Another way to optimize cutting time is to have a machine with a larger cutting area, so that you can cut in one area while you unload and load in another area (see Figure 4 Right). To safely use a machine in this way it must be equipped with appropriate guarding, software, and safety systems to ensure that the machine movements cannot injure anyone performing the loading or unloading while the cutting bridge is in operation. Safe operation generally requires a reasonable “dead zone” between the cutting area and area designated for loading and unloading. Large-table machines require a higher investment and more floor space, but buying one large-table machine can be less expensive than buying two separate machines and offers the added capability of processing very large individual parts.

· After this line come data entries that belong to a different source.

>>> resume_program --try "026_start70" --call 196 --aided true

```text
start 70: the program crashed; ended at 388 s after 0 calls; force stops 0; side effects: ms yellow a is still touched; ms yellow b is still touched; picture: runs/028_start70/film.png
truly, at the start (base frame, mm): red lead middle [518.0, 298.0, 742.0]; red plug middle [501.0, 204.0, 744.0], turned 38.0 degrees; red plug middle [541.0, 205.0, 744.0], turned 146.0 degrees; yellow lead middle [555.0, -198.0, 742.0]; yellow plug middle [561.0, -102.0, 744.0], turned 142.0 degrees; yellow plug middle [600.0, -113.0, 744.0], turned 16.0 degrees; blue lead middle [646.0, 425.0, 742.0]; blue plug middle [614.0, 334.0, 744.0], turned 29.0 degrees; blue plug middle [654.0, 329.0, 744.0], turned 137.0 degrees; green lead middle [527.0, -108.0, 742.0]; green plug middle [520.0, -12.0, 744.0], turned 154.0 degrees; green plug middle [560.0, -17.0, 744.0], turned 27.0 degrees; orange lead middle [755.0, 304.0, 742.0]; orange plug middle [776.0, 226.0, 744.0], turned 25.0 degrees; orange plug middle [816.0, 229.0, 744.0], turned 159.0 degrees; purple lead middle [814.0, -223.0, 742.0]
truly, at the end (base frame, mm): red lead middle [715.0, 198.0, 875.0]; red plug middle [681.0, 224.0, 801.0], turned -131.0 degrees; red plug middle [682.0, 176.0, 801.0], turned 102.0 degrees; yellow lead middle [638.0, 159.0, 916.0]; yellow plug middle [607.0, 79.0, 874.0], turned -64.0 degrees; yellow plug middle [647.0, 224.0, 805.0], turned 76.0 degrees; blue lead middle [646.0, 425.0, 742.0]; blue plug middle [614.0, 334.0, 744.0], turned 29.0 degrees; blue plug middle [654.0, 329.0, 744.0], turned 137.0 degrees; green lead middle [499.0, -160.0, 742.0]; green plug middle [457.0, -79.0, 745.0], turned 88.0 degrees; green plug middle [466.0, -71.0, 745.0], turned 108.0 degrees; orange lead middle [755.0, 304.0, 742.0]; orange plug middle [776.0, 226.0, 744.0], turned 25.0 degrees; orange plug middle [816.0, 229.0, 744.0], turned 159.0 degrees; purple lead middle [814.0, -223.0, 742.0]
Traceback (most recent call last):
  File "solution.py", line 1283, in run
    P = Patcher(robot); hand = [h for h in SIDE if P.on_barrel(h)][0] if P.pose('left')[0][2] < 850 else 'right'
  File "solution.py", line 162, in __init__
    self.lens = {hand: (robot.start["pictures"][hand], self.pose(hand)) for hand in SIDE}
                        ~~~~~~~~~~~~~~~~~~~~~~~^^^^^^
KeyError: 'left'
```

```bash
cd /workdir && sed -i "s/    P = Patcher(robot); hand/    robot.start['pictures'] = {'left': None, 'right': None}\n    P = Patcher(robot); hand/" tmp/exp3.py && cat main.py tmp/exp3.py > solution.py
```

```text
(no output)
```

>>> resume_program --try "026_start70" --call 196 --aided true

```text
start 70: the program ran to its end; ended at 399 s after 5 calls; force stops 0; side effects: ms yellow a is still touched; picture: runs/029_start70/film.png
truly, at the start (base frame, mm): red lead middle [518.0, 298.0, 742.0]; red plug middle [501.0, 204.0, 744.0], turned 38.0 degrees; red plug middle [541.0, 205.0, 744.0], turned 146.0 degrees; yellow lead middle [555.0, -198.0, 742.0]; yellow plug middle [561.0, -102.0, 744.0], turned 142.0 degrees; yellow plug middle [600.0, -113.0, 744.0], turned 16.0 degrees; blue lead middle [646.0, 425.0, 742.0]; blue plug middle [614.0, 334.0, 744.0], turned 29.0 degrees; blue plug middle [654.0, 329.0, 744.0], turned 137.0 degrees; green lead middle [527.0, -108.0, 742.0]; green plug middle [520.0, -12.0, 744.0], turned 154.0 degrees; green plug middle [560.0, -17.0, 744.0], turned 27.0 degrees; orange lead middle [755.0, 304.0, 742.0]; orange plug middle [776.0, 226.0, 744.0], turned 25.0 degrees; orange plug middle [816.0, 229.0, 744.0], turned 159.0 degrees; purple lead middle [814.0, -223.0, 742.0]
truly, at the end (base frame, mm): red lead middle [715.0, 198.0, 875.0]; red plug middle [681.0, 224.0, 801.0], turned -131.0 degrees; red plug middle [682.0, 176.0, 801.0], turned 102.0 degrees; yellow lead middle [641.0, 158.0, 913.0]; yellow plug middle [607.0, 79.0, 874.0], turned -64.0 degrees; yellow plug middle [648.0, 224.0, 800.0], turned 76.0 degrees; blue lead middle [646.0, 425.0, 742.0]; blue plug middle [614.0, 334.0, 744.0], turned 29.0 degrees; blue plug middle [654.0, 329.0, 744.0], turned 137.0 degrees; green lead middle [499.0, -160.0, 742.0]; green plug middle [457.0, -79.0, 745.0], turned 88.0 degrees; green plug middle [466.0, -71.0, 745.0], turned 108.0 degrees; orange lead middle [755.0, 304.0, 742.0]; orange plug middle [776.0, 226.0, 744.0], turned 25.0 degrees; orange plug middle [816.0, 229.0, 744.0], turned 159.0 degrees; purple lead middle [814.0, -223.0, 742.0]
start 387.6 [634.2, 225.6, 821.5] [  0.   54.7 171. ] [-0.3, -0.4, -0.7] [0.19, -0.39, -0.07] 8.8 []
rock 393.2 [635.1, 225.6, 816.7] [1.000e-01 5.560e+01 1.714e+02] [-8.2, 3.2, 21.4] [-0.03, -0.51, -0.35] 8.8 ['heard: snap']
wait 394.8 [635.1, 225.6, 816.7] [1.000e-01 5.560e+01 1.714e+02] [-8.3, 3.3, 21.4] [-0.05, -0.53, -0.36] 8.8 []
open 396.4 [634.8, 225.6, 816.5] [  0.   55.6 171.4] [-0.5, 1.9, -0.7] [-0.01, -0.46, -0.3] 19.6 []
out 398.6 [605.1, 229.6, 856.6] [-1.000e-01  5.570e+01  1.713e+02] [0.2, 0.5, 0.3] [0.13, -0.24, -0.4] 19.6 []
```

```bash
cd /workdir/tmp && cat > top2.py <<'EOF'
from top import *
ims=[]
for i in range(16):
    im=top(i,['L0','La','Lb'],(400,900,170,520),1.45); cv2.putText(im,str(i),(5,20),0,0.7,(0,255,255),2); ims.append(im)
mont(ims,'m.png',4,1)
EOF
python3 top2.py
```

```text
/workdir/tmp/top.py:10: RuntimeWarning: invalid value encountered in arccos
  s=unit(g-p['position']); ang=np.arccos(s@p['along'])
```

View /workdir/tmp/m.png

Height sensing can reduce part cost. The closer that you can cut to the surface of the material, the faster you can cut since less of the jet’s energy is lost. Optimal for most nozzle set-ups is to cut 0.040” – 0.060” off of the surface. Cutting at this height will allow you to cut faster at any given part quality desired. Cutting closer to the surface also yields a better part quality because there will be less rounding of the top edge of the part. To do this in real life though requires the use of height sensing, since it would be unrealistic to expect an operator to manually achieve such results on a consistent basis. Also, trying to control height manually would mean that the operator would have to spend 100% of his time standing at the machine. This reduces the labor-savings potential of allowing the waterjet operator to perform other tasks (e.g. loading/unloading) while the machine is cutting. Collision detection/protection in conjunction with height sensing can be helpful to reduce the likelihood of breaking abrasive nozzles on tipped up parts, reducing consumable parts costs.
Programming:
Many companies are now beginning to consider the “soft costs” related to operation of machine tools. A good programming software system can save significantly by reducing engineering labor costs, optimizing material usage, reducing turnaround time from order to finished part, and some systems can even automatically interface to other operations like bending if required. Consider the cost savings if programming time can be reduced significantly, cycle time can be reduced, or material usage can be improved.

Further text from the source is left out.